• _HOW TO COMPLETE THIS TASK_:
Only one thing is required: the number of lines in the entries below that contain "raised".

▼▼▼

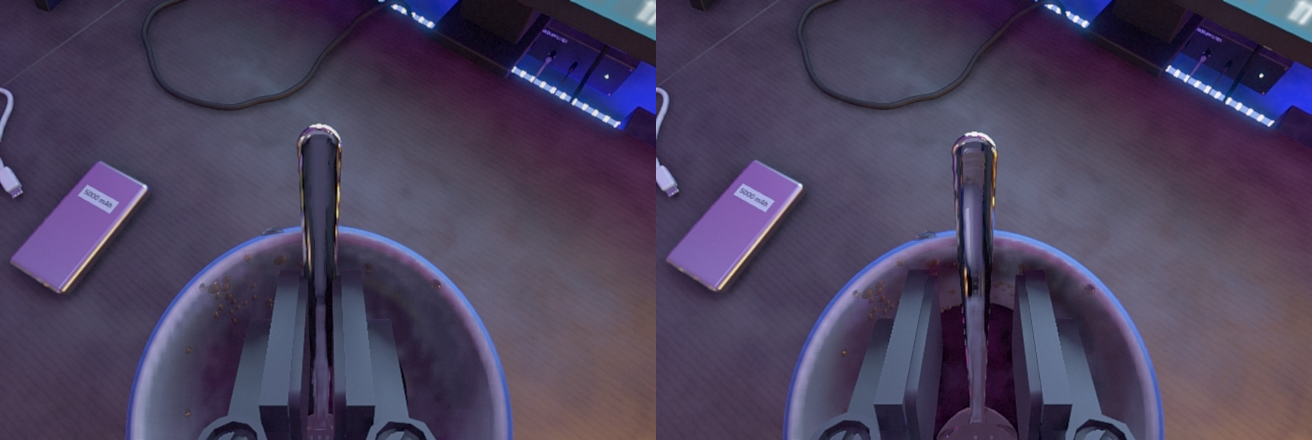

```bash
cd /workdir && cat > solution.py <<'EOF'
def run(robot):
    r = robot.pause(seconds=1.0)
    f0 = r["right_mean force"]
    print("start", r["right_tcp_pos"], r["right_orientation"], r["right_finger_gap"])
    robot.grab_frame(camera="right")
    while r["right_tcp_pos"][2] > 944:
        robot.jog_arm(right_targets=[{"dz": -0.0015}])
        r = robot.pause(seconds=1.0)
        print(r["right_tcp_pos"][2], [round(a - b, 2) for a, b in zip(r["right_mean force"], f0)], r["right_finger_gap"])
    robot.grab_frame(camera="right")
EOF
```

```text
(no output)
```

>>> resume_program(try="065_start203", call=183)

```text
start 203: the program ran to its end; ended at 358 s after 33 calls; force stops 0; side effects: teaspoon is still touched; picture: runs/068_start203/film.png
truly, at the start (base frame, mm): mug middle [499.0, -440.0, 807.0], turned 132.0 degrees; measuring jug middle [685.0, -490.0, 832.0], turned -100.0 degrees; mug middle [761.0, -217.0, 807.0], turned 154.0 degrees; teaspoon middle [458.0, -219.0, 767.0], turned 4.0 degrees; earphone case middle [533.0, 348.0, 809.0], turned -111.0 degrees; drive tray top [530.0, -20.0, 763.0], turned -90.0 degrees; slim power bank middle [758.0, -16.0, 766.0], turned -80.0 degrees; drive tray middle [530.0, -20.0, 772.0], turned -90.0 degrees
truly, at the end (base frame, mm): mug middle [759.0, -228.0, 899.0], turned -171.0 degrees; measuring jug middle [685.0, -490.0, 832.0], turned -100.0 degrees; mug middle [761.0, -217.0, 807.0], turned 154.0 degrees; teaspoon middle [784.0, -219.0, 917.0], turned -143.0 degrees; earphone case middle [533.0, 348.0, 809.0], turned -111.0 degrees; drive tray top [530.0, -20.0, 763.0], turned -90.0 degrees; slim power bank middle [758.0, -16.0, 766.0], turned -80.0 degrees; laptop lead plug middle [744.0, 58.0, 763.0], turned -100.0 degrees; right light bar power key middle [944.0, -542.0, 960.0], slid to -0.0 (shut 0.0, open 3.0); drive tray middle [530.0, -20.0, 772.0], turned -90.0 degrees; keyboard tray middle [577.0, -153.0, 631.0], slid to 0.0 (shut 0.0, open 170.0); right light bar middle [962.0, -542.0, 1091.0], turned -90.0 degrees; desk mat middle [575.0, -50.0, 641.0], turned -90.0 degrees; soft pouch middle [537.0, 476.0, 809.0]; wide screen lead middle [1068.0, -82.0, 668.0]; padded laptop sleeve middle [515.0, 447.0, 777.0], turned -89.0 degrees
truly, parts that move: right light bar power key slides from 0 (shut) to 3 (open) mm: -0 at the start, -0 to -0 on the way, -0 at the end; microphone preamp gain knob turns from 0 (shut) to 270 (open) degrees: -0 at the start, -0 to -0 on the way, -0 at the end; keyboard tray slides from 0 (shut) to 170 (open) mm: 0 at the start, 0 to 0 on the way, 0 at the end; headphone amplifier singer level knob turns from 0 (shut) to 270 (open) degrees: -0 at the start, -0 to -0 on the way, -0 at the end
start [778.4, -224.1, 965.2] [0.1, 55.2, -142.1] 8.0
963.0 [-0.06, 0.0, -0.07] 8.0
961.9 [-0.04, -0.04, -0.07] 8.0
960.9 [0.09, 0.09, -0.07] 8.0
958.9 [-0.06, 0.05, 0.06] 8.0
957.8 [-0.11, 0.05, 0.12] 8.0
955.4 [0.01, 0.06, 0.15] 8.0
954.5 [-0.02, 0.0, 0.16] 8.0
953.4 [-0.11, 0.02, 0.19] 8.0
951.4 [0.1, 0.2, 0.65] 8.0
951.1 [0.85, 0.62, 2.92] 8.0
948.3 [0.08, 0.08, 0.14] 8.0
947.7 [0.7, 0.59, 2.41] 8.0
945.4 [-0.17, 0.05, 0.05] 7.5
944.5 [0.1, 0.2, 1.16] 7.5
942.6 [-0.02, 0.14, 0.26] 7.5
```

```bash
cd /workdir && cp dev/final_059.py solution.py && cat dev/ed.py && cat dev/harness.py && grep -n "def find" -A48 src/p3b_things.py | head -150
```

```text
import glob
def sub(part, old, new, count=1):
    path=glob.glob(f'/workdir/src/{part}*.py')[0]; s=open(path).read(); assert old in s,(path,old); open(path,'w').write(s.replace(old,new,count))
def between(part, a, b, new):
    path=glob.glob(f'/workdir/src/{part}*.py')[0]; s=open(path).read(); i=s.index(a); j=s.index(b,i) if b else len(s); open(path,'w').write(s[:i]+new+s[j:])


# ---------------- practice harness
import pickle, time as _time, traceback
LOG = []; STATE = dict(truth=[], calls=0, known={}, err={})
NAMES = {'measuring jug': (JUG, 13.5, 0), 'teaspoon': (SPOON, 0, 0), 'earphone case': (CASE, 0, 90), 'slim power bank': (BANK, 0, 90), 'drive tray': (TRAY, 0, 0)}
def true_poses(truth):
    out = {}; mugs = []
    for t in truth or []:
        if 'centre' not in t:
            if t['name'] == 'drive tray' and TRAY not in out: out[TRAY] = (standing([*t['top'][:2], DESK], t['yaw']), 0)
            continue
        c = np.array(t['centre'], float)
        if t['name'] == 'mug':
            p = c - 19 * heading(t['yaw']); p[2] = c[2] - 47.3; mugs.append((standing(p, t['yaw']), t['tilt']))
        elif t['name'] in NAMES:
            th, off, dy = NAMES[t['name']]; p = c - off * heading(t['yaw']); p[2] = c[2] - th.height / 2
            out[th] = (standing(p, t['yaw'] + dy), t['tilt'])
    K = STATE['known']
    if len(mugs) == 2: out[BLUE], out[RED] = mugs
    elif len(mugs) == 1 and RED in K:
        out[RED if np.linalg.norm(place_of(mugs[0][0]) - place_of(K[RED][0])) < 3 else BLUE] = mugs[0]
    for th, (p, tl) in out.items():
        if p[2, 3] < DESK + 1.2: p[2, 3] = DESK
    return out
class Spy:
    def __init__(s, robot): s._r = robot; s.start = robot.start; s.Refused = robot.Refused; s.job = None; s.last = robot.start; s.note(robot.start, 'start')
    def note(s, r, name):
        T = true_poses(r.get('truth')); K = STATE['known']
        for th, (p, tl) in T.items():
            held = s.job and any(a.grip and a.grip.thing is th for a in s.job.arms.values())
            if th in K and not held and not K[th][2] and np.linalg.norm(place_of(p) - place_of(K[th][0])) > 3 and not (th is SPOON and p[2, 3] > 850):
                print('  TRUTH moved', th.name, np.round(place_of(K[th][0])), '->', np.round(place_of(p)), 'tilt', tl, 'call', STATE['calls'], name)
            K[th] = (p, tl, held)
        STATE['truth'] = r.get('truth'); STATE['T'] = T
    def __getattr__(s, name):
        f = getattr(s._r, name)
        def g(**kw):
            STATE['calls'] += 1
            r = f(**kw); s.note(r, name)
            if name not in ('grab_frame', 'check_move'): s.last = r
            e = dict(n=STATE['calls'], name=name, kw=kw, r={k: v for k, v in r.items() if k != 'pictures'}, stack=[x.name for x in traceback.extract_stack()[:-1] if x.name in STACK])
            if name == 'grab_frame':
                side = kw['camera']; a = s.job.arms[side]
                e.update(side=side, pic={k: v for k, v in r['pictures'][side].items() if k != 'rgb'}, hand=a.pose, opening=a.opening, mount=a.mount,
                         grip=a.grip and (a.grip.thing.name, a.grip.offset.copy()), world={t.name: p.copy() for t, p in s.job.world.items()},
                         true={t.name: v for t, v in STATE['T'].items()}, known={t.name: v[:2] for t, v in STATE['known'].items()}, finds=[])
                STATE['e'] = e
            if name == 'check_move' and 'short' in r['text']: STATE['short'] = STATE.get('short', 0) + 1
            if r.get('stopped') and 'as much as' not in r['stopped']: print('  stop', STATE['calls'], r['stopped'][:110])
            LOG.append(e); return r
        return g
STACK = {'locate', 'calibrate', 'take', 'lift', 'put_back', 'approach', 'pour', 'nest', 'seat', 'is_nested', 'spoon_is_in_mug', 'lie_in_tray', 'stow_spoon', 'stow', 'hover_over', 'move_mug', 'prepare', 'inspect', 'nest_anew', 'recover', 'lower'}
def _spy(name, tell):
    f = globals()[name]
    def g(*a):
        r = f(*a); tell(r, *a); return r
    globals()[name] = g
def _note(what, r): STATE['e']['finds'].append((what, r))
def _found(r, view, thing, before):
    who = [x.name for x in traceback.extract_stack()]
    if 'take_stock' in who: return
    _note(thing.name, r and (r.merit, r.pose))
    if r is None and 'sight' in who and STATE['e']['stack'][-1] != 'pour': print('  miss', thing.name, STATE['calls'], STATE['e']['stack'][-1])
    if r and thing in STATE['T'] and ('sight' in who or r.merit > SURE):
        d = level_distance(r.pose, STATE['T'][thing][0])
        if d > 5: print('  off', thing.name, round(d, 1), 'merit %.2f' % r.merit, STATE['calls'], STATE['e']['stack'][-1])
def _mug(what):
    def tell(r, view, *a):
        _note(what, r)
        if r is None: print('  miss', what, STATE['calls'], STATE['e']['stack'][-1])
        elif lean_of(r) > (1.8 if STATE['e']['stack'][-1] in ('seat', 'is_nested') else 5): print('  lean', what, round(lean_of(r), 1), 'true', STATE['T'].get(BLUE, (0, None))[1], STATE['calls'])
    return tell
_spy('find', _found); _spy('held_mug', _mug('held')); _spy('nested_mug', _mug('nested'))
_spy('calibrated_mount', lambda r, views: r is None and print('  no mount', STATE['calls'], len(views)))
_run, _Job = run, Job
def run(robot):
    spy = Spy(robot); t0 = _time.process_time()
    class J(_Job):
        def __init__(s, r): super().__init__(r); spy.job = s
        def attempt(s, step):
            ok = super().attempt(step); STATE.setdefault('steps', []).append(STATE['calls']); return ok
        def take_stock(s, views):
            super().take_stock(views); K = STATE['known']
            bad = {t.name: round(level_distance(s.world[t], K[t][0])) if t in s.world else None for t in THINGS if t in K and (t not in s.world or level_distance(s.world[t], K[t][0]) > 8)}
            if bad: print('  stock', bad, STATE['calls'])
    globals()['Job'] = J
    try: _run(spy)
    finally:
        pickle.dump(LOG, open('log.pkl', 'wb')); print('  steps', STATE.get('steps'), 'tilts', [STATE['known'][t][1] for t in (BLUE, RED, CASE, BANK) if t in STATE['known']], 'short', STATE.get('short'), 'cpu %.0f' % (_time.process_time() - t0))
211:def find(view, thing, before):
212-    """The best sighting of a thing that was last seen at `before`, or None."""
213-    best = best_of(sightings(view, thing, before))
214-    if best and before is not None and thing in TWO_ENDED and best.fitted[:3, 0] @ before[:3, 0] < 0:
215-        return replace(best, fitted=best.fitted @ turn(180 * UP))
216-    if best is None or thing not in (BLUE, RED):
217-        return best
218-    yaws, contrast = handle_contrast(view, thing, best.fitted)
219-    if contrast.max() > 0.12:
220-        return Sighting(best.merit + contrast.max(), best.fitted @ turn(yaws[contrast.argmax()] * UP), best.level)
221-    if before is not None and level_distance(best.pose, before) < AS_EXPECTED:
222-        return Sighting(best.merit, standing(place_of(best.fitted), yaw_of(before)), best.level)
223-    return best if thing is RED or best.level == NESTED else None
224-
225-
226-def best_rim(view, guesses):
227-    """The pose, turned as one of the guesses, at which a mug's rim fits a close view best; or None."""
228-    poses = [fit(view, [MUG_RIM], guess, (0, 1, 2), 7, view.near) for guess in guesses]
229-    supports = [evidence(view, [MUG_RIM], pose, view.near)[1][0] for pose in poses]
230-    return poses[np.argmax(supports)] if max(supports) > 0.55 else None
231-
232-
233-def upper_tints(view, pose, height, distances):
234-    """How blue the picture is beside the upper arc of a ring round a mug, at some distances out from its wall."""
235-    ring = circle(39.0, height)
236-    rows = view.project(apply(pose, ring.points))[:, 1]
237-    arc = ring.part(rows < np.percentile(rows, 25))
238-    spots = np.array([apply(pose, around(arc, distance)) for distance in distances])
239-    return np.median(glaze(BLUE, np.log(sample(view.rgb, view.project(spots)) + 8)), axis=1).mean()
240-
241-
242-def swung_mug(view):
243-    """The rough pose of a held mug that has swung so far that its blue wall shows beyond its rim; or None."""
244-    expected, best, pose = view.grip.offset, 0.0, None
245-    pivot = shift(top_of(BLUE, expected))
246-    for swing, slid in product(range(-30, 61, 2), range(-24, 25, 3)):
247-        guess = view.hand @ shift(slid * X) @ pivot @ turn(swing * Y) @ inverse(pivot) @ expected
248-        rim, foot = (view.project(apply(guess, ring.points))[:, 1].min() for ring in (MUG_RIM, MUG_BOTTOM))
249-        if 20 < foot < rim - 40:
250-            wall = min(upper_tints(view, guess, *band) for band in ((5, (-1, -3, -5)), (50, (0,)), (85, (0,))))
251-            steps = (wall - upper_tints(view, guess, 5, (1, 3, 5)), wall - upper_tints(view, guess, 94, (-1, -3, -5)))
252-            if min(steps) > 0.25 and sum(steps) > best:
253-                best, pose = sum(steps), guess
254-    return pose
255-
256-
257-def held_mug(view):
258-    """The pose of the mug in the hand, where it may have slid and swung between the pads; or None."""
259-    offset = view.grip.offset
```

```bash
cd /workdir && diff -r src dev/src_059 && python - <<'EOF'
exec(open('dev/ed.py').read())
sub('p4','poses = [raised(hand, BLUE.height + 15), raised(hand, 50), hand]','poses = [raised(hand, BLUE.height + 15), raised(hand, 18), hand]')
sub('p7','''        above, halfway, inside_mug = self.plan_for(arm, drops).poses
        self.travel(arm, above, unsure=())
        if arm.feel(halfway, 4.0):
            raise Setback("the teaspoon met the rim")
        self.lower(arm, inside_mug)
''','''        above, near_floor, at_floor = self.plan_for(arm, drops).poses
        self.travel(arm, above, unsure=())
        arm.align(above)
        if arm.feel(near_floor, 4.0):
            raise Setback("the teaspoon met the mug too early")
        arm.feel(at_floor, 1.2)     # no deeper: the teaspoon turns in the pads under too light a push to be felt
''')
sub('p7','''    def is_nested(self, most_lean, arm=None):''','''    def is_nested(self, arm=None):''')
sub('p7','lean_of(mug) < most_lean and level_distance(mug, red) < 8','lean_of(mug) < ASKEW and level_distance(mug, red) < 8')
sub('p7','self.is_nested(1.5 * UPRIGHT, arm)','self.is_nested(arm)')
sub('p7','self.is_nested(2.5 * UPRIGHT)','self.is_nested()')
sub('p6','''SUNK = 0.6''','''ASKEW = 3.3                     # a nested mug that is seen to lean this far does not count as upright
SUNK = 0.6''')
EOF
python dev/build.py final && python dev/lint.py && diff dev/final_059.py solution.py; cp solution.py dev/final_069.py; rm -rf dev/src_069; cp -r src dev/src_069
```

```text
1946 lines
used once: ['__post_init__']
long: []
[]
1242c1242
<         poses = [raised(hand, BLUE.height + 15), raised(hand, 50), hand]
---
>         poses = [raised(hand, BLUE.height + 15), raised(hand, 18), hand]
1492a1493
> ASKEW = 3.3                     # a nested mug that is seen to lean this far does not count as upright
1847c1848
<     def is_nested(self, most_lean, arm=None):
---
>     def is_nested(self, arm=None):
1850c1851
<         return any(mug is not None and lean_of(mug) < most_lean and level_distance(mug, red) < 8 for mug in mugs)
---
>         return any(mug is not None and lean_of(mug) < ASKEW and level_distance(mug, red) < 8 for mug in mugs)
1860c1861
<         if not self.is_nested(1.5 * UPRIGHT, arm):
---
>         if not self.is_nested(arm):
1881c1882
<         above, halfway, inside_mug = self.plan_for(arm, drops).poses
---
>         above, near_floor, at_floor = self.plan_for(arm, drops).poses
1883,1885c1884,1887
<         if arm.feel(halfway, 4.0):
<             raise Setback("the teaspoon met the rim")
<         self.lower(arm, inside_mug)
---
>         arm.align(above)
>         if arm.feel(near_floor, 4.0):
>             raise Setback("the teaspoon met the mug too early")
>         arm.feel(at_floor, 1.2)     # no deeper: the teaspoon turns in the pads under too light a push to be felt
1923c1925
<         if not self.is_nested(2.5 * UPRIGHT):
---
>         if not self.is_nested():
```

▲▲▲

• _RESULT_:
3